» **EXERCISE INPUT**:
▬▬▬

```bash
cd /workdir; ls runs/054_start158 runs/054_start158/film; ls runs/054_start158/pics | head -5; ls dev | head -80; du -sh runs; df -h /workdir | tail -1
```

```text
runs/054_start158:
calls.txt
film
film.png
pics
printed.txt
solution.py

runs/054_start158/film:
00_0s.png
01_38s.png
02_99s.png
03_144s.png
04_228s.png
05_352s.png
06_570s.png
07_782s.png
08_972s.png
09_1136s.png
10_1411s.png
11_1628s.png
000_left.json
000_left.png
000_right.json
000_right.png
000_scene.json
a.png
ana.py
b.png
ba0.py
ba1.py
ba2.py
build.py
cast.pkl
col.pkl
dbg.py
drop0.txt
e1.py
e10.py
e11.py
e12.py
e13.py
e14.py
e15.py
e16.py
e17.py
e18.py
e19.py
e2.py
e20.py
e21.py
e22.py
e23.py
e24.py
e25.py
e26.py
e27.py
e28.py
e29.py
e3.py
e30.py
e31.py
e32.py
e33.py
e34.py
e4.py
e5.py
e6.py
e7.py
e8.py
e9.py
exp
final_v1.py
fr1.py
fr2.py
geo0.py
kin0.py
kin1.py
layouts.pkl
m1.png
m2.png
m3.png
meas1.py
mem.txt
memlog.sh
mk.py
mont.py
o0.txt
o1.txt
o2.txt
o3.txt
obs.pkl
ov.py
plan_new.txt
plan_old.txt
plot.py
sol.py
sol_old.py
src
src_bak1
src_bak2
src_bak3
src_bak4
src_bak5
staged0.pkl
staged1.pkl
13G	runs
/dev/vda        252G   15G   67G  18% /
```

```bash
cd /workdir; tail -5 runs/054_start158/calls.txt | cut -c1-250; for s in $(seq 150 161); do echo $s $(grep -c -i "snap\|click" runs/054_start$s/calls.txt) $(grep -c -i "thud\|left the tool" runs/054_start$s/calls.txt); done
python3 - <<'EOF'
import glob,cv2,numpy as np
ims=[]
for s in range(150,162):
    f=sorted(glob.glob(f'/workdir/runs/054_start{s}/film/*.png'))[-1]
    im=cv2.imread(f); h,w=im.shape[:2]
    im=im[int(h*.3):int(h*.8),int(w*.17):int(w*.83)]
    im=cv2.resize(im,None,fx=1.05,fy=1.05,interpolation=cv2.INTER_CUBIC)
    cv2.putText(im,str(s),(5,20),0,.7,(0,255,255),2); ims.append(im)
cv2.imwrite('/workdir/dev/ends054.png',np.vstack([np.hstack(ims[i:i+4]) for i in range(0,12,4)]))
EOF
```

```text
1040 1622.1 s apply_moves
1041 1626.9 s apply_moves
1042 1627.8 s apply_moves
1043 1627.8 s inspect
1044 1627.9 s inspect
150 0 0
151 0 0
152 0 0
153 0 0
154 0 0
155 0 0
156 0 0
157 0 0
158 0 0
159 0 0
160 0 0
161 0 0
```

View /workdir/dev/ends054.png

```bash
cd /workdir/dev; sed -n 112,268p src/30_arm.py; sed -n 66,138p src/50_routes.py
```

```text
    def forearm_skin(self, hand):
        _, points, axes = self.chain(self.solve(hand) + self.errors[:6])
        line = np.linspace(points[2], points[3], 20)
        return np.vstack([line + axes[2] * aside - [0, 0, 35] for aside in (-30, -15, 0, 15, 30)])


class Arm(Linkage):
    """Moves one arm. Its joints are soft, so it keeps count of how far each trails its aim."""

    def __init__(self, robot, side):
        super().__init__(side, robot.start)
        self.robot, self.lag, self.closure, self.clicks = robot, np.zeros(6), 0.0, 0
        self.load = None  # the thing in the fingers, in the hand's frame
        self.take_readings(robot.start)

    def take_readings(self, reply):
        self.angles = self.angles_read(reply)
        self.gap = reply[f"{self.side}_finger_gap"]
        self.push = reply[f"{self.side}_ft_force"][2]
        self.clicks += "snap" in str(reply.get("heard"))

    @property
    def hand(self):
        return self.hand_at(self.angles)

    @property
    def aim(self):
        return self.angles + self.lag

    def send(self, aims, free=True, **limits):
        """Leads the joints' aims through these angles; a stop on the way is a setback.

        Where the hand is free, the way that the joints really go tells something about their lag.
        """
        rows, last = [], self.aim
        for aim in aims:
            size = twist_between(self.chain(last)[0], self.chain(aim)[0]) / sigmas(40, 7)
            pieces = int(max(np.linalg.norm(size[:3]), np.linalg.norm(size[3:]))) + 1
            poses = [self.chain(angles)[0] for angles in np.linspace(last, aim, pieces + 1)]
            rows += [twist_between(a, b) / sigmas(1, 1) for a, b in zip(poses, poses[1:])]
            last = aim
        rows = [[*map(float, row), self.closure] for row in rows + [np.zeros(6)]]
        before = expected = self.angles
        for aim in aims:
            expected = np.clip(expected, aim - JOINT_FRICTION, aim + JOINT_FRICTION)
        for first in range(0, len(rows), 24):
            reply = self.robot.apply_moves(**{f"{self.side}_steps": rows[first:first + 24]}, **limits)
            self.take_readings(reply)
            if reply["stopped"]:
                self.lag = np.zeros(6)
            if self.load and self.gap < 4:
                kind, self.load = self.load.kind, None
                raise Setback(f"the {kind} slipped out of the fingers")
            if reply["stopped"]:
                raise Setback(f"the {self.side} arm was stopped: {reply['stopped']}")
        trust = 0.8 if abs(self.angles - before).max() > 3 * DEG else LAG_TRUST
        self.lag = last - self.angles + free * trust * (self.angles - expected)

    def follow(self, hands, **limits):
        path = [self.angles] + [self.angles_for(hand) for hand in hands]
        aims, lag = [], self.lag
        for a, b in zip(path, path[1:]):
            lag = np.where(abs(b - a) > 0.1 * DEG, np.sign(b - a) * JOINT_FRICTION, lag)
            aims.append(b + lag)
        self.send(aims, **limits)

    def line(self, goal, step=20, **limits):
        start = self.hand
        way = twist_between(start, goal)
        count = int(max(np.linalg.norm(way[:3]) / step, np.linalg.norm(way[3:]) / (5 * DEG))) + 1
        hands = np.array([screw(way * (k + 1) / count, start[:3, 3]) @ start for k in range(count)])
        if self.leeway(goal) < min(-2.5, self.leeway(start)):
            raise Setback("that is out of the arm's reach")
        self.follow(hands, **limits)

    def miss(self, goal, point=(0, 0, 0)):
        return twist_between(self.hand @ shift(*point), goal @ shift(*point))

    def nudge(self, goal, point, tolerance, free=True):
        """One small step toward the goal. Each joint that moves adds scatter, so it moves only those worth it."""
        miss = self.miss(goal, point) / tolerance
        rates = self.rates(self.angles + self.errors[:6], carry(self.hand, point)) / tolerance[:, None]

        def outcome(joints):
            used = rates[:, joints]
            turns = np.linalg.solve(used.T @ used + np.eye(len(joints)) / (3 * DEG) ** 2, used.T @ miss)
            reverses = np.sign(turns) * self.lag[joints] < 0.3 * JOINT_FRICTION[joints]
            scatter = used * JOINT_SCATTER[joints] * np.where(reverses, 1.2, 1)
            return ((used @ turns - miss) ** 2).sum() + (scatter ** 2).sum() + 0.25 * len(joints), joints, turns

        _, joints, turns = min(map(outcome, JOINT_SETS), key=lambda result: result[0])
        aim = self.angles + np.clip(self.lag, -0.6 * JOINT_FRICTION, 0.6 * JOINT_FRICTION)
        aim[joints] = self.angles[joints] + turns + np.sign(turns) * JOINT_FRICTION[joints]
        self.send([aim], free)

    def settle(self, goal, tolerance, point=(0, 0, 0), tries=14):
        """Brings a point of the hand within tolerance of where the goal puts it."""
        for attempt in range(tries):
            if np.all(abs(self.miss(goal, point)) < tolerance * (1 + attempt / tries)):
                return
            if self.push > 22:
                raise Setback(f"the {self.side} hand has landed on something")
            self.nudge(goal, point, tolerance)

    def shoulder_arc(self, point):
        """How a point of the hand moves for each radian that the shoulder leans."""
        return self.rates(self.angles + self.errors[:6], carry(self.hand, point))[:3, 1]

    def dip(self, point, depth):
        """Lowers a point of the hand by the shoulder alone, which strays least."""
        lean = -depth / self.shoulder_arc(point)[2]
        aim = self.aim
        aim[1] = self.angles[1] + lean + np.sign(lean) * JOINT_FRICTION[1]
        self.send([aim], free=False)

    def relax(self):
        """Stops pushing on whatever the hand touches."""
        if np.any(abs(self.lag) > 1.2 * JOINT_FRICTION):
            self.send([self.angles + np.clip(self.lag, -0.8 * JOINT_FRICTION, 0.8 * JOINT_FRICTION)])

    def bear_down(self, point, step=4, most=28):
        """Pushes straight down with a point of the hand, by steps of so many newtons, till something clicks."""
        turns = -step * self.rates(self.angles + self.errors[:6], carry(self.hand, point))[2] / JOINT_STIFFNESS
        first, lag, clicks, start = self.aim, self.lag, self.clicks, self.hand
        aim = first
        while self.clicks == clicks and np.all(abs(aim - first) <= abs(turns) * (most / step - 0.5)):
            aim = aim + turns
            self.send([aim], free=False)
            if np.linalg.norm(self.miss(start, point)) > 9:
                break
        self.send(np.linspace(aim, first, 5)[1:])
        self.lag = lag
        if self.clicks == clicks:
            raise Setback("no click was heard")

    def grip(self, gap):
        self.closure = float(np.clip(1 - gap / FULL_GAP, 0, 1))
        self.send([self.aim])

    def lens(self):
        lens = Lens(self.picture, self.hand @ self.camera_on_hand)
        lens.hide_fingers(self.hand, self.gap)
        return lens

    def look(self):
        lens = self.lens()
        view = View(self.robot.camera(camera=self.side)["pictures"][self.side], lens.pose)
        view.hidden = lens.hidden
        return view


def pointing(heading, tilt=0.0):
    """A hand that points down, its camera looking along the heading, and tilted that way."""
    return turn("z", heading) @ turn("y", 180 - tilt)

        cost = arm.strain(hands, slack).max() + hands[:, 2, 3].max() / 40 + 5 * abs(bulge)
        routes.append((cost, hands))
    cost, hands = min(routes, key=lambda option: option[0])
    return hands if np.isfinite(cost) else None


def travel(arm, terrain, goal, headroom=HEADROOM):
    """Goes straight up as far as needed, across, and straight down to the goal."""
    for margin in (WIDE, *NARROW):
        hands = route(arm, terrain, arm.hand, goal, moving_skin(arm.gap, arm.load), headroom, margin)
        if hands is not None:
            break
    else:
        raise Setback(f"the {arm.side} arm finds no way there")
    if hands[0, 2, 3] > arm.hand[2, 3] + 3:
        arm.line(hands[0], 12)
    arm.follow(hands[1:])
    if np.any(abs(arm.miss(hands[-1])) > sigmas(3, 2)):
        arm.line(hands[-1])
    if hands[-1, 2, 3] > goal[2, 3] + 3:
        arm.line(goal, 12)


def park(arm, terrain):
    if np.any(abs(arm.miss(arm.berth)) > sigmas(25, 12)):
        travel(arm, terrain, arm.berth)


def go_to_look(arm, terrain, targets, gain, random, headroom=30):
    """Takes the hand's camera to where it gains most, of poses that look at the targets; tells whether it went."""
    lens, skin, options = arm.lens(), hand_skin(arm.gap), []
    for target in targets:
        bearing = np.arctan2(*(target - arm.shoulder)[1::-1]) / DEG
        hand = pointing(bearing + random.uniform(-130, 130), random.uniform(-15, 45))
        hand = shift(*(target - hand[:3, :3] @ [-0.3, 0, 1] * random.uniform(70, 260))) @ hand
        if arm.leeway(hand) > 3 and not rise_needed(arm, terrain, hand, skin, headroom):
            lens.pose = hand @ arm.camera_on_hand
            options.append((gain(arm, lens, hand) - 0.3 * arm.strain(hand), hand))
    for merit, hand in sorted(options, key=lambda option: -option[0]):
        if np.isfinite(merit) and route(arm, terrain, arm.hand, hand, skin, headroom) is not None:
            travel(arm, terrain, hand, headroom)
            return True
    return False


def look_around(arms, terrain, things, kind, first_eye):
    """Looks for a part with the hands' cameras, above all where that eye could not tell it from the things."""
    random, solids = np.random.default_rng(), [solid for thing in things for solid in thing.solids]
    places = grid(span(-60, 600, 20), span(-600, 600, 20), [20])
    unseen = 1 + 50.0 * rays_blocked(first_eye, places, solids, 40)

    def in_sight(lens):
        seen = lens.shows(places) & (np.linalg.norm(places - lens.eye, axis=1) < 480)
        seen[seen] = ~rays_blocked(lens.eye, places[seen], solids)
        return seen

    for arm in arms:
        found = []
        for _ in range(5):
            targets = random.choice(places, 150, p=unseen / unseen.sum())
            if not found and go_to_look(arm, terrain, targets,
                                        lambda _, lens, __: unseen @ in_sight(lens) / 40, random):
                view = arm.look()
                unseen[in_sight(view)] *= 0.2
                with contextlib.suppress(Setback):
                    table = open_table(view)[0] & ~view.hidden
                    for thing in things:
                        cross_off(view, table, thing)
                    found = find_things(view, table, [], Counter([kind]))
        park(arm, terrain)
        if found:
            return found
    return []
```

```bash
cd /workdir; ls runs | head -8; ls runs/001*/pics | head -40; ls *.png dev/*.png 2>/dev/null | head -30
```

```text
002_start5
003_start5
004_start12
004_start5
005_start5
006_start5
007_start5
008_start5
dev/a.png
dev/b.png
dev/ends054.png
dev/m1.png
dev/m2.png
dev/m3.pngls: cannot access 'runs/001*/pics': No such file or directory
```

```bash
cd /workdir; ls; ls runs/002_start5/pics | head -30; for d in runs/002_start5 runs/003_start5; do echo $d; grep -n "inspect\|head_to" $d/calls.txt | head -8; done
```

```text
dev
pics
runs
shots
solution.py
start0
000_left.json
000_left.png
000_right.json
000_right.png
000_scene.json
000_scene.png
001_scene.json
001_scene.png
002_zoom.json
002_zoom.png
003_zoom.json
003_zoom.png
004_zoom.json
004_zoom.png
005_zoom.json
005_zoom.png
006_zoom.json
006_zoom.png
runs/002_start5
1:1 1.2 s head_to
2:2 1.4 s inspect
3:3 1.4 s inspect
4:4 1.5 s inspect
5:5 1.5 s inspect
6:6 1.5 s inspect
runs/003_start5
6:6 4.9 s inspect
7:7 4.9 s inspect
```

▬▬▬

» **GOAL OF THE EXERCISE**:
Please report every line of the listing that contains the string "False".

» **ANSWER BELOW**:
        self.send([aim], free=False)
            self.send([aim], free=False)
    return False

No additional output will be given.